As with most studies, one proceeds according to the outline in the Specific Aims of the grant, and as time allows, one also collects data for the next grant application. And that is what we did.

The additional experiments we performed became the basis for a large grant application ($1.75 million) from the NIH through the Helping to End Addiction Long-term (HEAL) initiative.

The HEAL Initiative is an aggressive, trans-agency effort to speed scientific solutions to stem the opioid public health crisis in the United States, although the results of those efforts will have worldwide relevance given the global nature of the problem.

Those data that we acquired with the innovation funds also allowed us to form a biotech startup company, thus doubling, as it were, the institution’s return-on-investment.

Three basic rules

I’ve distilled my experience down to three basic rules:

  1. Say “Yes” to an assignment that is less than an obvious choice (for example, service on the IRB).

  2. Use that assignment to network with people outside your usual circle of contacts (for example, meet with the vice-provost).

  3. Apply for internal grants; while not always publicly prestigious, they are frequently less competitive than extramural funding opportunities (the pool of applicants by design is smaller) and they can provide vital resources that will support your efforts until you receive that large, competitive, extramural grant.

Ray Bradbury’s 1952 short story “A Sound of Thunder” introduced to popular culture the idea of “the butterfly effect,” wherein a small, seemingly innocuous, event ripples outward to produce profound, long-term consequences.

My willingness to serve on the IRB was the beating of the butterfly’s wings that led, eventually, to an NIH HEAL award.

So my advice is to say “Yes” when an unusual opportunity presents itself.

At worst, you may learn something new and interesting while forging new relationships, and at best, you may end up with a pot of gold.

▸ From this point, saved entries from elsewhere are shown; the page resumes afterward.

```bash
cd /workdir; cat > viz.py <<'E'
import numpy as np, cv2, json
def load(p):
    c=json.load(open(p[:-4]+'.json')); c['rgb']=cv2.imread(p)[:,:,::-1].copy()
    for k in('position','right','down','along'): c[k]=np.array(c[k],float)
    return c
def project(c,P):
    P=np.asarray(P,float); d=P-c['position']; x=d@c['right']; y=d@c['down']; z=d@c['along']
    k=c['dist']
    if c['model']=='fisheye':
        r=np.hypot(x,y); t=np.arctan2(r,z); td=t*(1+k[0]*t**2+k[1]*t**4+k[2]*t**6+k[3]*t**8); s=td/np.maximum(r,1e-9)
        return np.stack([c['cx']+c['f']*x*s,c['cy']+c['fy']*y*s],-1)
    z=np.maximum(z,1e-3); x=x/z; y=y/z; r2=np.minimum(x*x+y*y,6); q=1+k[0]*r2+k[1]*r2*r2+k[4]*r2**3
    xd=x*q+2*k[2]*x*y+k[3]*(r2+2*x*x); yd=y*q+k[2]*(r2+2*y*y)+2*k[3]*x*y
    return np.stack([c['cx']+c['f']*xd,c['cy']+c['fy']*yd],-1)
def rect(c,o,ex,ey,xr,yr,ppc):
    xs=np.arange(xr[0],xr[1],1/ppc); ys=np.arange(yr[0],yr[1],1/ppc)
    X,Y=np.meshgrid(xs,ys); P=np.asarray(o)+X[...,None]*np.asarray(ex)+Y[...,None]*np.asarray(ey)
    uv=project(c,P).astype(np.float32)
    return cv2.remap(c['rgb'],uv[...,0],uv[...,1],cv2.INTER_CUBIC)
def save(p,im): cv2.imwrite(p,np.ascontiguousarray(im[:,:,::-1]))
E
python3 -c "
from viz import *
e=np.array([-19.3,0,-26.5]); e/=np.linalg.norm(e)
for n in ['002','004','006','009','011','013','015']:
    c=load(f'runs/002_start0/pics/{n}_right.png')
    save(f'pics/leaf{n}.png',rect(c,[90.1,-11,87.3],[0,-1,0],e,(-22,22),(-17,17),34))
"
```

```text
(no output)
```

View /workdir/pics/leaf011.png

Finally, try and have fun along the way (not always so simple, of course). When it stops being fun, it becomes work, and who wants that?

Postscript:

The events I recount are my experience, those of a male Caucasian. I tell them, though, with a sincere awareness that not all individuals may have the same access to similar opportunities, particularly those from underrepresented and marginalized groups.

Today, the rules and protocols that govern grant-giving are, correctly, more formal, and grants are reviewed blinded to the applicant’s personal characteristics (most notably race, sex, and gender identity). I would like to think that I have not been judged, in the words of the Rev. Martin Luther King, Jr, “on the color of my skin, but by the content” of my ideas; whether this is true, of course, is another matter.

As a society of people, and a community of scientists, we are working with resolve to enact change regarding these known disparities. Although that remains a work in progress, I propose that there is value for people from all backgrounds in embracing these three basic rules.

Acknowledgements: I would like to thank Ruth Gotian and Seyed Safavynia for their insightful comments and suggestions during the writing of this essay.

*Peter Goldstein is a professor of anesthesiology at Weill Cornell Medicine.